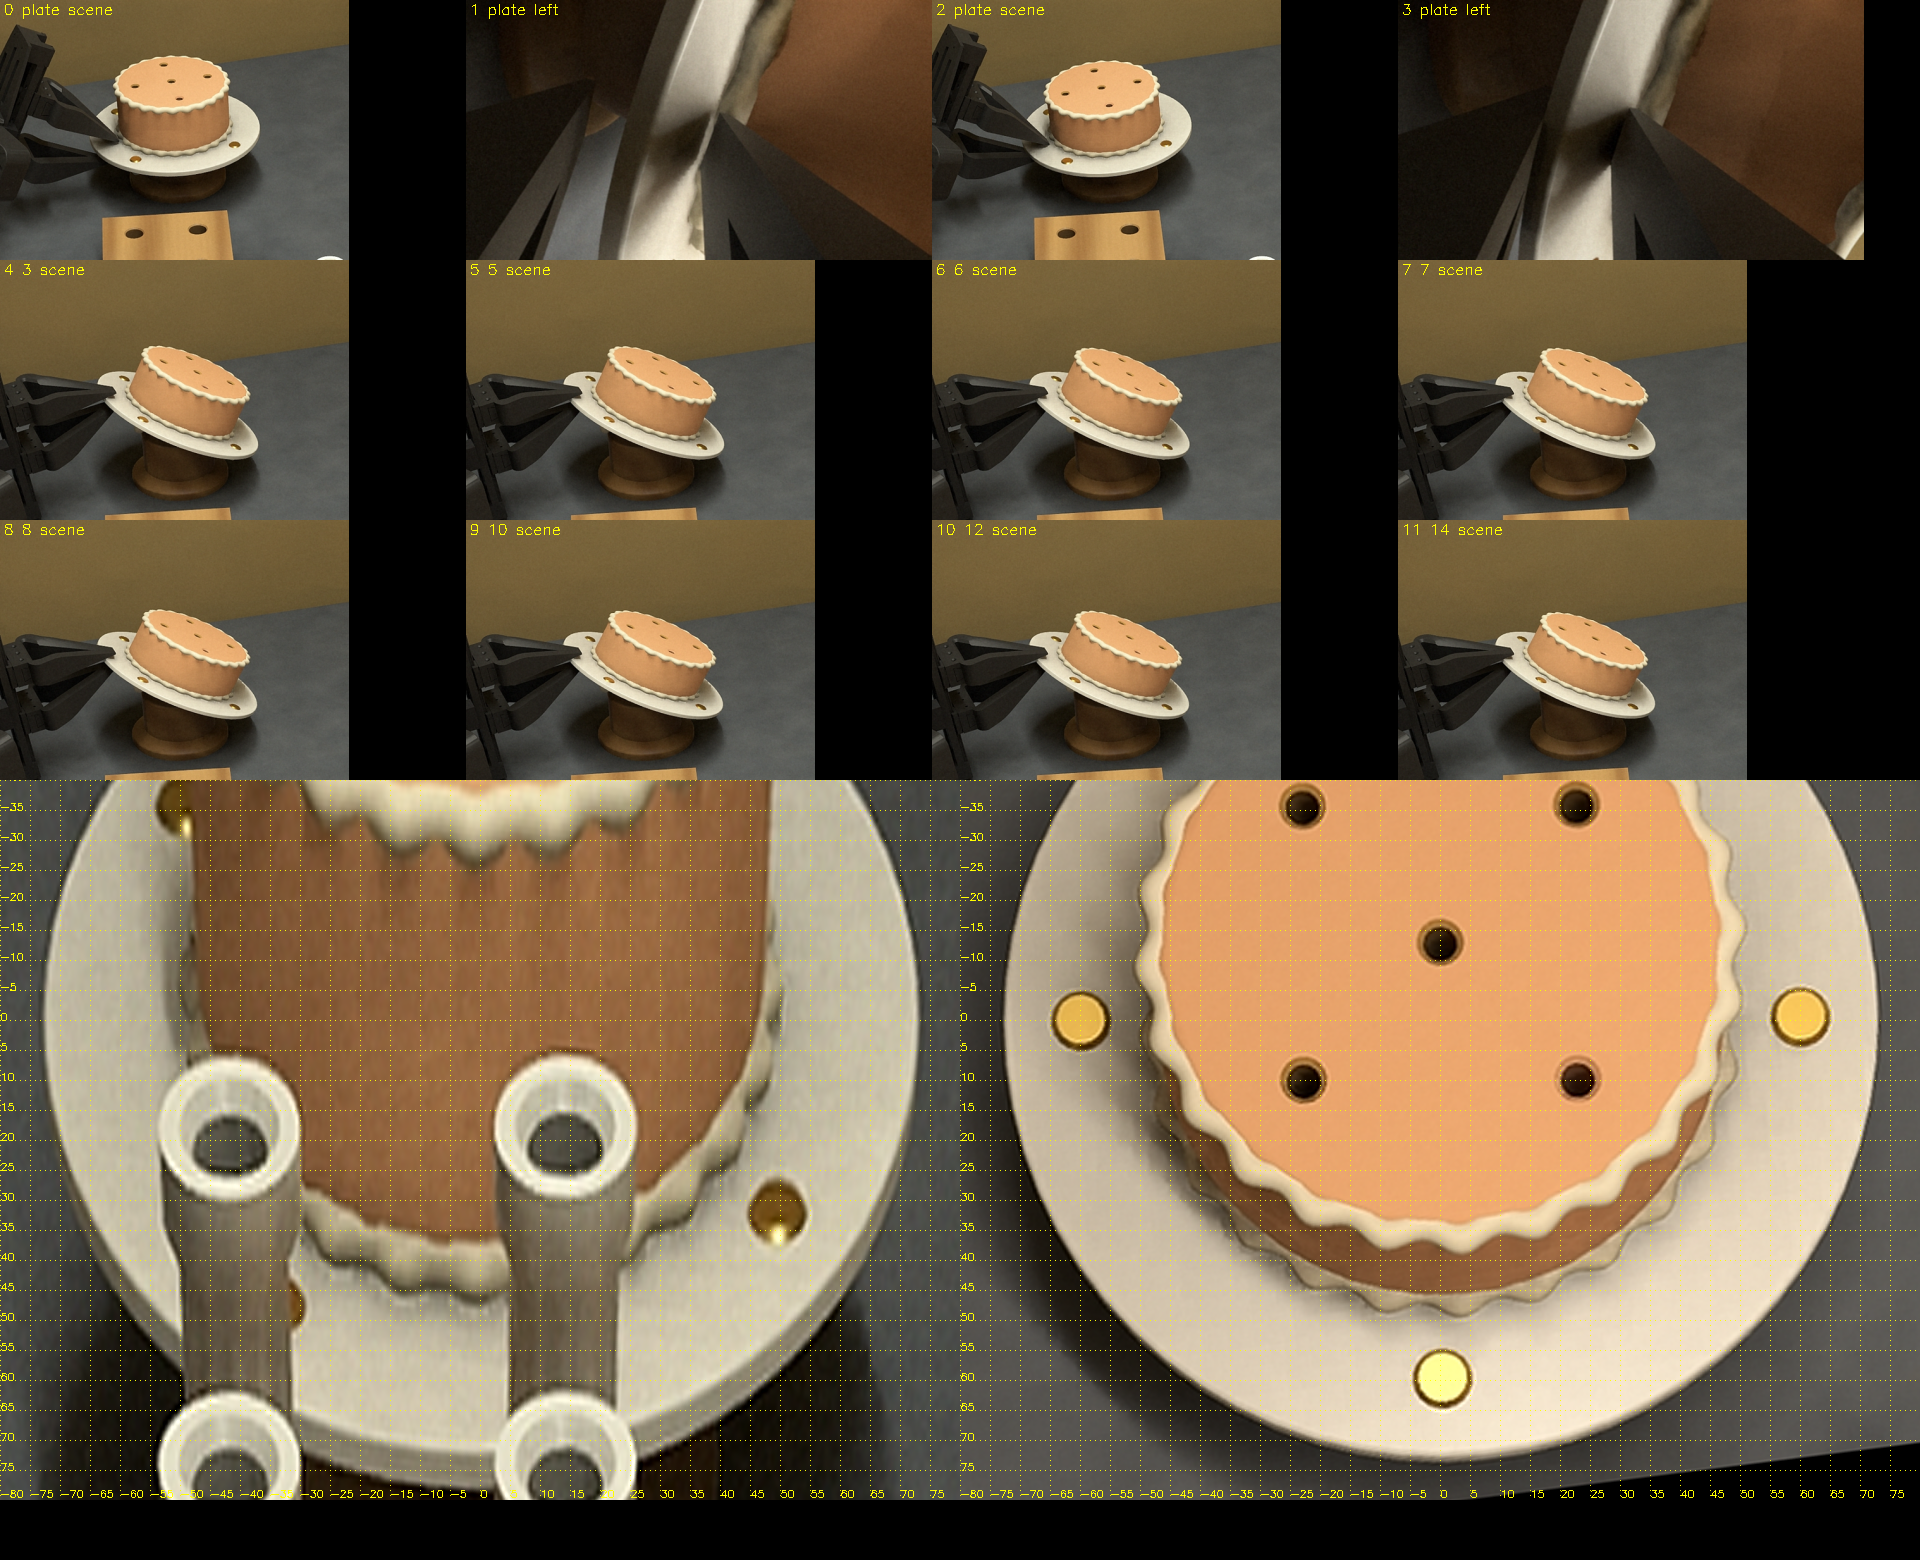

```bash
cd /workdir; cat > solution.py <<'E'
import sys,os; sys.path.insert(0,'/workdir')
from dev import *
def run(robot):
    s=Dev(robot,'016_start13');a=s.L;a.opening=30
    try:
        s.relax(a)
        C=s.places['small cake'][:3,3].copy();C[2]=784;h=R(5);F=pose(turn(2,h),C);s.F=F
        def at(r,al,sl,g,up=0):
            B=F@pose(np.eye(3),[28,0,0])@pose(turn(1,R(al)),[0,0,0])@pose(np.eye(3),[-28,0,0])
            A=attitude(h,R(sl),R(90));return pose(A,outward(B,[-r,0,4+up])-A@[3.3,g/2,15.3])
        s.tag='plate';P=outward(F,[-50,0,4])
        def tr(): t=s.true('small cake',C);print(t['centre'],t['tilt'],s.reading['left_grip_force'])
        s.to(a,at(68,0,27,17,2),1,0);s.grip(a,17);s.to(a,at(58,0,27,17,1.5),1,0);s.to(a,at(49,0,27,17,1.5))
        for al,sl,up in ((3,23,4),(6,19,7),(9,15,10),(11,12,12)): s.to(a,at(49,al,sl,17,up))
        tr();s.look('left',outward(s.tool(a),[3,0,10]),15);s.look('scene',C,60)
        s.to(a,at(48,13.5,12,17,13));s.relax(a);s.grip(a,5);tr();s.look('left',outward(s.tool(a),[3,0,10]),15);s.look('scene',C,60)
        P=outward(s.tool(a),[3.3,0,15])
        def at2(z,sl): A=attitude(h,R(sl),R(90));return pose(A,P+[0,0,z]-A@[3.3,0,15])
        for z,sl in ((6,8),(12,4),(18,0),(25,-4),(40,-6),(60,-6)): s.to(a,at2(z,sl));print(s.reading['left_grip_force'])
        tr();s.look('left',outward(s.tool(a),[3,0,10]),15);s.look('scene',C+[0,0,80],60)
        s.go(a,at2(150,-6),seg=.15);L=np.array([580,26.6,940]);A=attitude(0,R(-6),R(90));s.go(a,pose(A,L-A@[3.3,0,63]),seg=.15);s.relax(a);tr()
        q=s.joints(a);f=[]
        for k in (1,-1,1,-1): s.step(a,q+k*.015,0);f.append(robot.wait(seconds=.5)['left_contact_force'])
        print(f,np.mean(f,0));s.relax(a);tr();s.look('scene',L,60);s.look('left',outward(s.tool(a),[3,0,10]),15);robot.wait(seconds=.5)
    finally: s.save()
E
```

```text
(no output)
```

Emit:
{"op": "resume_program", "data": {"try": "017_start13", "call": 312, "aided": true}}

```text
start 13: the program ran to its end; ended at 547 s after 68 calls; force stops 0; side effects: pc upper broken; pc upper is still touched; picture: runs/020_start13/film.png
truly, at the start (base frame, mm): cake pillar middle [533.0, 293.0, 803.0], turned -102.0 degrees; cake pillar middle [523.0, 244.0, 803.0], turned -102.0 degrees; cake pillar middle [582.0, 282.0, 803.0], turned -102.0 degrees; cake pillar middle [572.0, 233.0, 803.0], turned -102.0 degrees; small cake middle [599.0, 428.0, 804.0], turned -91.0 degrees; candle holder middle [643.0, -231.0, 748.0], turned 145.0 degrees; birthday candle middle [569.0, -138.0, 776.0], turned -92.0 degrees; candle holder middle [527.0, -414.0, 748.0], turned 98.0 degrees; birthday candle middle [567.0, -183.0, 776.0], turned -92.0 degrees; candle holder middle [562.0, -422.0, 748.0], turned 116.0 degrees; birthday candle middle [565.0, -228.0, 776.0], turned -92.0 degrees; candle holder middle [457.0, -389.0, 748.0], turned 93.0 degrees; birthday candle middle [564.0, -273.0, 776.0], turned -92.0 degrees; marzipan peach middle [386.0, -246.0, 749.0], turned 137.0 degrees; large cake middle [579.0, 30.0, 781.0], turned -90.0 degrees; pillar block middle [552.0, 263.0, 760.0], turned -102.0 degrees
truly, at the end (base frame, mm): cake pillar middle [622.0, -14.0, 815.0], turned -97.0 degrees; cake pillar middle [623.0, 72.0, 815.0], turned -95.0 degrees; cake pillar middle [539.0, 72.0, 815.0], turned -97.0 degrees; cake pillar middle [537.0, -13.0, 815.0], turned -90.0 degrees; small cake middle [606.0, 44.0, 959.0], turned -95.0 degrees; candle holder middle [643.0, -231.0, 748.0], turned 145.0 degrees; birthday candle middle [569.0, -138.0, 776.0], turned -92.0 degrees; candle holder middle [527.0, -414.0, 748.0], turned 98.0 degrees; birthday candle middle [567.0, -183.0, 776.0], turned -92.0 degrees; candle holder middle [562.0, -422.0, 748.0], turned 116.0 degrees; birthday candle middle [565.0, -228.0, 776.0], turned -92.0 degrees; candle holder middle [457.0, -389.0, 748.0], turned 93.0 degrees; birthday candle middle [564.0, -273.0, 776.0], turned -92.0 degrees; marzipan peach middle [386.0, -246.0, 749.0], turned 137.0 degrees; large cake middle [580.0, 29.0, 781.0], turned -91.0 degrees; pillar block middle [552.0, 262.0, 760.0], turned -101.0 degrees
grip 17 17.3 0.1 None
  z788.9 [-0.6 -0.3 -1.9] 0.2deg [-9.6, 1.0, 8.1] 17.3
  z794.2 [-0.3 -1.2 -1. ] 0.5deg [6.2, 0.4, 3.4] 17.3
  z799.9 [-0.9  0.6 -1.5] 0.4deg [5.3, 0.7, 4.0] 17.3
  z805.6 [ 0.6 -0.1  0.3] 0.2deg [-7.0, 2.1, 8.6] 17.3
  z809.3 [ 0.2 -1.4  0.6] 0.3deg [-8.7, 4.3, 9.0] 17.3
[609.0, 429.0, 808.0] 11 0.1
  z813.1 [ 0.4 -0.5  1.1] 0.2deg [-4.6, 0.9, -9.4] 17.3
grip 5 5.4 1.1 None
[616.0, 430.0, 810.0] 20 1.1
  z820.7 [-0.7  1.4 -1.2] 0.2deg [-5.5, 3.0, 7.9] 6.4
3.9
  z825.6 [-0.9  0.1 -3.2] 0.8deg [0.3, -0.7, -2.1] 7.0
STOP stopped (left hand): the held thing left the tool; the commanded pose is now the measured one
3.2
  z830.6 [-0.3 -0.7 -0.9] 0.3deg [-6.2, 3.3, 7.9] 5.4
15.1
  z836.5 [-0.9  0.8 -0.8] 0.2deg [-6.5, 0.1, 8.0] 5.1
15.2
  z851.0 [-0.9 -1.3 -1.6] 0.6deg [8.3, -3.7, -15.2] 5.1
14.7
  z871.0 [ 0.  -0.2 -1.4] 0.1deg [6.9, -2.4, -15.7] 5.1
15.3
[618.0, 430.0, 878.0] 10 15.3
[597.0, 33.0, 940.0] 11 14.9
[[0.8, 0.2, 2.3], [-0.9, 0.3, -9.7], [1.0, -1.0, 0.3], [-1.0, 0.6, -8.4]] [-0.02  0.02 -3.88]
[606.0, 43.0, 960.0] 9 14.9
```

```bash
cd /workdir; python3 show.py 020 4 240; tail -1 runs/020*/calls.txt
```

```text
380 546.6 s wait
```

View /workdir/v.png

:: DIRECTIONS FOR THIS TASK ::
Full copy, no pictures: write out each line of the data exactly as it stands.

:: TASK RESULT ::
```bash
cd /workdir; cat > solution.py <<'E'
import sys,os; sys.path.insert(0,'/workdir')
from dev import *
def run(robot):
    s=Dev(robot,'016_start13');a=s.L;a.opening=30
    try:
        s.relax(a)
        C=s.places['small cake'][:3,3].copy();C[2]=784;h=R(5);F=pose(turn(2,h),C);s.F=F
        def at(r,al,sl,g,up=0):
            B=F@pose(np.eye(3),[28,0,0])@pose(turn(1,R(al)),[0,0,0])@pose(np.eye(3),[-28,0,0])
            A=attitude(h,R(sl),R(90));return pose(A,outward(B,[-r,0,4+up])-A@[3.3,g/2,15.3])
        s.tag='plate';P=outward(F,[-50,0,4])
        def tr(): t=s.true('small cake',C);print(t['centre'],t['tilt'],s.reading['left_grip_force'])
        s.to(a,at(68,0,27,17,2),1,0);s.grip(a,17);s.to(a,at(58,0,27,17,1.5),1,0);s.to(a,at(49,0,27,17,1.5))
        for al,sl,up in ((3,23,4),(6,19,7),(9,15,10),(11,12,12)): s.to(a,at(49,al,sl,17,up))
        tr();s.look('left',outward(s.tool(a),[3,0,10]),15);s.look('scene',C,60)
        s.to(a,at(48,13.5,12,17,13));s.relax(a);s.grip(a,5);tr();s.look('left',outward(s.tool(a),[3,0,10]),15);s.look('scene',C,60)
        P=outward(s.tool(a),[3.3,0,15])
        def at2(z,sl): A=attitude(h,R(sl),R(90));return pose(A,P+[0,0,z]-A@[3.3,0,15])
        for z,sl in ((6,8),(12,4),(18,0),(25,-4),(40,-6),(60,-6)): s.to(a,at2(z,sl));print(s.reading['left_grip_force'])
        tr();s.look('left',outward(s.tool(a),[3,0,10]),15);s.look('scene',C+[0,0,80],60)
        s.go(a,at2(150,-6),seg=.15);L=np.array([580,26.6,940]);A=attitude(0,R(-6),R(90));s.go(a,pose(A,L-A@[3.3,0,63]),seg=.15);s.relax(a);tr()
        q=s.joints(a);f=[]
        for k in (1,-1,1,-1): s.step(a,q+k*.015,0);f.append(robot.wait(seconds=.5)['left_contact_force'])
        print(f,np.mean(f,0));s.relax(a);tr();s.look('scene',L,60);s.look('left',outward(s.tool(a),[3,0,10]),15);robot.wait(seconds=.5)
    finally: s.save()
E
```

```text
(no output)
```

Emit:
{"op": "resume_program", "data": {"try": "017_start13", "call": 312, "aided": true}}

```text
start 13: the program ran to its end; ended at 547 s after 68 calls; force stops 0; side effects: pc upper broken; pc upper is still touched; picture: runs/020_start13/film.png
truly, at the start (base frame, mm): cake pillar middle [533.0, 293.0, 803.0], turned -102.0 degrees; cake pillar middle [523.0, 244.0, 803.0], turned -102.0 degrees; cake pillar middle [582.0, 282.0, 803.0], turned -102.0 degrees; cake pillar middle [572.0, 233.0, 803.0], turned -102.0 degrees; small cake middle [599.0, 428.0, 804.0], turned -91.0 degrees; candle holder middle [643.0, -231.0, 748.0], turned 145.0 degrees; birthday candle middle [569.0, -138.0, 776.0], turned -92.0 degrees; candle holder middle [527.0, -414.0, 748.0], turned 98.0 degrees; birthday candle middle [567.0, -183.0, 776.0], turned -92.0 degrees; candle holder middle [562.0, -422.0, 748.0], turned 116.0 degrees; birthday candle middle [565.0, -228.0, 776.0], turned -92.0 degrees; candle holder middle [457.0, -389.0, 748.0], turned 93.0 degrees; birthday candle middle [564.0, -273.0, 776.0], turned -92.0 degrees; marzipan peach middle [386.0, -246.0, 749.0], turned 137.0 degrees; large cake middle [579.0, 30.0, 781.0], turned -90.0 degrees; pillar block middle [552.0, 263.0, 760.0], turned -102.0 degrees
truly, at the end (base frame, mm): cake pillar middle [622.0, -14.0, 815.0], turned -97.0 degrees; cake pillar middle [623.0, 72.0, 815.0], turned -95.0 degrees; cake pillar middle [539.0, 72.0, 815.0], turned -97.0 degrees; cake pillar middle [537.0, -13.0, 815.0], turned -90.0 degrees; small cake middle [606.0, 44.0, 959.0], turned -95.0 degrees; candle holder middle [643.0, -231.0, 748.0], turned 145.0 degrees; birthday candle middle [569.0, -138.0, 776.0], turned -92.0 degrees; candle holder middle [527.0, -414.0, 748.0], turned 98.0 degrees; birthday candle middle [567.0, -183.0, 776.0], turned -92.0 degrees; candle holder middle [562.0, -422.0, 748.0], turned 116.0 degrees; birthday candle middle [565.0, -228.0, 776.0], turned -92.0 degrees; candle holder middle [457.0, -389.0, 748.0], turned 93.0 degrees; birthday candle middle [564.0, -273.0, 776.0], turned -92.0 degrees; marzipan peach middle [386.0, -246.0, 749.0], turned 137.0 degrees; large cake middle [580.0, 29.0, 781.0], turned -91.0 degrees; pillar block middle [552.0, 262.0, 760.0], turned -101.0 degrees
grip 17 17.3 0.1 None
  z788.9 [-0.6 -0.3 -1.9] 0.2deg [-9.6, 1.0, 8.1] 17.3
  z794.2 [-0.3 -1.2 -1. ] 0.5deg [6.2, 0.4, 3.4] 17.3
  z799.9 [-0.9  0.6 -1.5] 0.4deg [5.3, 0.7, 4.0] 17.3
  z805.6 [ 0.6 -0.1  0.3] 0.2deg [-7.0, 2.1, 8.6] 17.3
  z809.3 [ 0.2 -1.4  0.6] 0.3deg [-8.7, 4.3, 9.0] 17.3
[609.0, 429.0, 808.0] 11 0.1
  z813.1 [ 0.4 -0.5  1.1] 0.2deg [-4.6, 0.9, -9.4] 17.3
grip 5 5.4 1.1 None
[616.0, 430.0, 810.0] 20 1.1
  z820.7 [-0.7  1.4 -1.2] 0.2deg [-5.5, 3.0, 7.9] 6.4
3.9
  z825.6 [-0.9  0.1 -3.2] 0.8deg [0.3, -0.7, -2.1] 7.0
STOP stopped (left hand): the held thing left the tool; the commanded pose is now the measured one
3.2
  z830.6 [-0.3 -0.7 -0.9] 0.3deg [-6.2, 3.3, 7.9] 5.4
15.1
  z836.5 [-0.9  0.8 -0.8] 0.2deg [-6.5, 0.1, 8.0] 5.1
15.2
  z851.0 [-0.9 -1.3 -1.6] 0.6deg [8.3, -3.7, -15.2] 5.1
14.7
  z871.0 [ 0.  -0.2 -1.4] 0.1deg [6.9, -2.4, -15.7] 5.1
15.3
[618.0, 430.0, 878.0] 10 15.3
[597.0, 33.0, 940.0] 11 14.9
[[0.8, 0.2, 2.3], [-0.9, 0.3, -9.7], [1.0, -1.0, 0.3], [-1.0, 0.6, -8.4]] [-0.02  0.02 -3.88]
[606.0, 43.0, 960.0] 9 14.9
```

```bash
cd /workdir; python3 show.py 020 4 240; tail -1 runs/020*/calls.txt
```

```text
380 546.6 s wait
```

View /workdir/v.png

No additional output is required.